The main objective of this paper is to investigate Turkey’s distributed solar PV policy with its challenges, SWOT analysis of DPPG and to discuss urgent incentive action plans to put in place for further policy improvements. The organization of the paper is as follows. See section ‘Turkey’s electrical energy status’ presents Turkey’s electrical energy status. See section ‘Solar energy potential of Turkey’ discusses solar energy potential of Turkey. See section ‘Solar energy legislations and incentives’ reviews Turkey’s solar energy legislations and supports. See section ‘Solar energy in Turkey’ introduces solar energy status in Turkey. See section ‘SWOT analysis of DPPG in Turkey’ introduces SWOT analysis of DPPG in Turkey. See section ‘Conclusion’ presents the conclusions.

Turkey’s electrical energy status

Turkey is a transcontinental country straddling Asia and Europe bordered by Georgia, Armenia, Azerbaijan, Iran, Syria, Greece, and Bulgaria. The country is a developing and urbanizing regional power with a significant geopolitical position, an energy transit corridor between East and West. Turkey is classified as an upper-middle income country in terms of its GDP, the world’s 17th largest nominal GDP. In the last decade, the country achieved an impressive economic development in many sectors and in 2017, the economic growth is recorded 7.4%, the second largest growth in Europe. Although there has been a slowdown, the country’s economy grew 2.6% in 2018 and 0.9% in 2019 (TSI 2018b).

Turkey has an increasing energy demand growth rate over the last 15 years in parallel with the steady growth in its economy. Table 1 presents the country’s installed electrical power capacity and energy generation by primary energy resources. Installed capacity consists of 28.1% natural gas, 22.2% coal (hard coal + imported coal), 31.2% hydro (run of river (river + storage)), 8.5% wind, 6.7% solar and 3.3% other sources (TEIAS 2020a). According to the table, 59.14% of Turkey's electrical energy production is met by fossil fuels, and 40.86% renewable sources. Total imported fossil fuel rate is 43.14% in all electric energy production. Hydropower is the source with the largest share with 28.23%. DPPG has the least share with 0.12%. Turkey meets most of its energy demand from fossil fuels, and heavy dependence on fossil fuel imports rises as the largest vulnerability of the country’s sustainable development goals.

Table 1 Installed power and number of power plants by primary sources (TEIAS 2020b)

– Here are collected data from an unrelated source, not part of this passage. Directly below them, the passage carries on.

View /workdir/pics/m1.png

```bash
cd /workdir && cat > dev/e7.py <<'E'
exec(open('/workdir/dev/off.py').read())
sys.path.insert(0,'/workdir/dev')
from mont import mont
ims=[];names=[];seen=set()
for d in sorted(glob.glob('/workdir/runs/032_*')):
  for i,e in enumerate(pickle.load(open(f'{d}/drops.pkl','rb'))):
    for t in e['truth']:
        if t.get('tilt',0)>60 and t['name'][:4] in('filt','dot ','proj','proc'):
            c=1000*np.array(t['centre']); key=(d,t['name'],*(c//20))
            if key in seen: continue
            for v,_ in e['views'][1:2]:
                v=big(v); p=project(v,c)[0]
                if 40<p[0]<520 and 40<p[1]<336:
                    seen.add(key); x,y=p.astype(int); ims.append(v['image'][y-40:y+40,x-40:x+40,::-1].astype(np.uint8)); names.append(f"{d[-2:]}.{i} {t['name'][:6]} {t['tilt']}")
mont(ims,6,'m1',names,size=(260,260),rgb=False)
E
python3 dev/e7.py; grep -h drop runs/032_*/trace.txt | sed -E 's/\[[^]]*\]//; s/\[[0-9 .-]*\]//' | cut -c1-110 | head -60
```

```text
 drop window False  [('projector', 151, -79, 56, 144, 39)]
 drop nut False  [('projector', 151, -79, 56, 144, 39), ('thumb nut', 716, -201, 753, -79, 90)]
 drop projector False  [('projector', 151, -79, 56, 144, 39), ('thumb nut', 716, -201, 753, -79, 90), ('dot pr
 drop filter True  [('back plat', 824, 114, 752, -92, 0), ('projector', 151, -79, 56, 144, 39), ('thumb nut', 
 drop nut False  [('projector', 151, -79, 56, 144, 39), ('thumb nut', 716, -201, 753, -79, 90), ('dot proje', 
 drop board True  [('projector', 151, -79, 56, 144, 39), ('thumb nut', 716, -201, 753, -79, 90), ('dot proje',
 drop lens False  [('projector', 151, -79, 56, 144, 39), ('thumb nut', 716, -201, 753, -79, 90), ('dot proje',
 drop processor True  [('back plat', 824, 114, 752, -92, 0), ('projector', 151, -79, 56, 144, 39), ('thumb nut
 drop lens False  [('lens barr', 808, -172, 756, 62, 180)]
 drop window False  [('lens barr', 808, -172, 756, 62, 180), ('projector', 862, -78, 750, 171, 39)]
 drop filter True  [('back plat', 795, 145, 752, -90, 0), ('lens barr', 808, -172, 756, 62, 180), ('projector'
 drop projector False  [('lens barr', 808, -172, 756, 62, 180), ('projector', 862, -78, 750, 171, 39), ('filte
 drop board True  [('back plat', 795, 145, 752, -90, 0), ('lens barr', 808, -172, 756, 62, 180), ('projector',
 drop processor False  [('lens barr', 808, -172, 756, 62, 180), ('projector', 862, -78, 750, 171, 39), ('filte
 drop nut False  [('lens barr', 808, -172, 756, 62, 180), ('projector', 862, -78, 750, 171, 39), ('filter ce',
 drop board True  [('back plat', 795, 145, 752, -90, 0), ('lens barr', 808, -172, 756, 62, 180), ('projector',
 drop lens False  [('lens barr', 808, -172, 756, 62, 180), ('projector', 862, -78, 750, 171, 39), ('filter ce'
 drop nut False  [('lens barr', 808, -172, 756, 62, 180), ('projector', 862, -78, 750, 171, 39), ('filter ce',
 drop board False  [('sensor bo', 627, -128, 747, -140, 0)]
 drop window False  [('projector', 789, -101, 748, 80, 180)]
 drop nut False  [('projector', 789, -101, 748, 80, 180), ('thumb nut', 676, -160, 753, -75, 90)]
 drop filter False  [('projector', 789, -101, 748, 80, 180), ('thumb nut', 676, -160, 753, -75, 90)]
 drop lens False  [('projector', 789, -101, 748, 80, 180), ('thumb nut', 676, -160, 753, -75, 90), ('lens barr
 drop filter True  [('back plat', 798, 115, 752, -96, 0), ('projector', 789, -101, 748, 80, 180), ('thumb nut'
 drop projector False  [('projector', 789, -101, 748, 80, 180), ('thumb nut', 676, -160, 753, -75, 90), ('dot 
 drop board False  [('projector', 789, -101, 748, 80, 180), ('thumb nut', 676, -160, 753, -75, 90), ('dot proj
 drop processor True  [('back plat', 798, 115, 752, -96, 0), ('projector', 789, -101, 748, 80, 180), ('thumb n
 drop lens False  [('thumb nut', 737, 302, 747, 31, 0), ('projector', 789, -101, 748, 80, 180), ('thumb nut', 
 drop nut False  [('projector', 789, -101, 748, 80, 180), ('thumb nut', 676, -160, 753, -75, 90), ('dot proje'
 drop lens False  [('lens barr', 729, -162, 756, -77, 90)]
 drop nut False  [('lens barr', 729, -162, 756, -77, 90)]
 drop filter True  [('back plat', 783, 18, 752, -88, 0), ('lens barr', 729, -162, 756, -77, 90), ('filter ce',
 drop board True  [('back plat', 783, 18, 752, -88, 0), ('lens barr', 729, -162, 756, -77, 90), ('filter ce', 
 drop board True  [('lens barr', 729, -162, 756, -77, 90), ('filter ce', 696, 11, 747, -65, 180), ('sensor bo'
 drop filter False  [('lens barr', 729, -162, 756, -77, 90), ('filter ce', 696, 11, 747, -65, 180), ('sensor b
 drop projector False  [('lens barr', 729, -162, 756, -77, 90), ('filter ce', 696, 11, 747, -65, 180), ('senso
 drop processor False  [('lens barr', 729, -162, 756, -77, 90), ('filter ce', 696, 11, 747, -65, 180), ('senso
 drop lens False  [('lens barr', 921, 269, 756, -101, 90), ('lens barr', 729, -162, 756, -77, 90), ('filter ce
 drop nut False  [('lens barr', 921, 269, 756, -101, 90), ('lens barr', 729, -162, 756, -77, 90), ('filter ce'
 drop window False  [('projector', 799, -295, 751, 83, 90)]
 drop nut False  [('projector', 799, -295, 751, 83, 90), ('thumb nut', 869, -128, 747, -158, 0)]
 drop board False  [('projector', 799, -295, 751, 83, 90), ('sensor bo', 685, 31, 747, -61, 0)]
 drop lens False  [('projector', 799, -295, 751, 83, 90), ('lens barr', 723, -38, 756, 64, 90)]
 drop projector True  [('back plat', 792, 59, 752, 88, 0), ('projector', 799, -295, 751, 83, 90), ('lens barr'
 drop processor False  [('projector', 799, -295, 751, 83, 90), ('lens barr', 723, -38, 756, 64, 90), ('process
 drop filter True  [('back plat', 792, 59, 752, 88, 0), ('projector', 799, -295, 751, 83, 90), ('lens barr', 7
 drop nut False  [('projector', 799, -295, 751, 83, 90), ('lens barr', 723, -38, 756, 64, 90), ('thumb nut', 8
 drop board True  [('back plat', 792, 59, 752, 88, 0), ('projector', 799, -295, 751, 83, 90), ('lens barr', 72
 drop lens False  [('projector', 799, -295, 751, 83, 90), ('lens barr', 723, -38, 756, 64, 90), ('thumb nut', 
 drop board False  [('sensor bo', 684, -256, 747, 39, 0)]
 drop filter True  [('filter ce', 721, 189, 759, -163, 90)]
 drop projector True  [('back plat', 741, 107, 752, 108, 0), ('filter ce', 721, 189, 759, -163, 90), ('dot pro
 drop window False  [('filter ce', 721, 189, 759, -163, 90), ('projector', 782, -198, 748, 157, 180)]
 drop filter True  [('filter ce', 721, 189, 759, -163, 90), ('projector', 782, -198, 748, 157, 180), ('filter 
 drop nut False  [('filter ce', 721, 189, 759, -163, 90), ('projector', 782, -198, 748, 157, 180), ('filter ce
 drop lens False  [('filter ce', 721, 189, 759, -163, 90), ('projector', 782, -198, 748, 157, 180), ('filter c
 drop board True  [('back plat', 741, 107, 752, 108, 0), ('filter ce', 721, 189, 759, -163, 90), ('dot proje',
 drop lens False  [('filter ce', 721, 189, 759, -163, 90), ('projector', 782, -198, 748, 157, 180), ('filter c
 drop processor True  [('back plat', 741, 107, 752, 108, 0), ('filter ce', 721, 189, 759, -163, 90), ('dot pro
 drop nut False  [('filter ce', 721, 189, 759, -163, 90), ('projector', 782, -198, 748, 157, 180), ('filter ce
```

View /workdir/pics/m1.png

The number of power plants providing power to interconnected system has increased dramatically since 2016 by the introduction of the roof legislation for small power solar energy systems. In 2015, it was recorded that electric power of the country was generated at 1521 power generating stations. The number of total generating stations were recorded 2321 by the end of 2016, 5021 by the end of 2017, 7234 by the end of 2018, 8589 by the end of 2019 and 8990 by September 2020 (TEIAS 2020b).

Figure 1 indicates the total installed electricity power by years. According to the figure, Turkey has experienced a rapid growth in power sector by the end of 2016. In 2015, the total installed capacity was recorded 73,173 MW and reached to 93,207.1 MW by September 2020 with annual growth rates of 7.4% for 2016, 8.42%, for 2017, 3.93% for 2018, 3.07% for 2019 (TEIAS 2020b).

Fig. 1
figure 1

Installed power capacity change by years of Turkey (end of September 2020) (TEIAS 2020b)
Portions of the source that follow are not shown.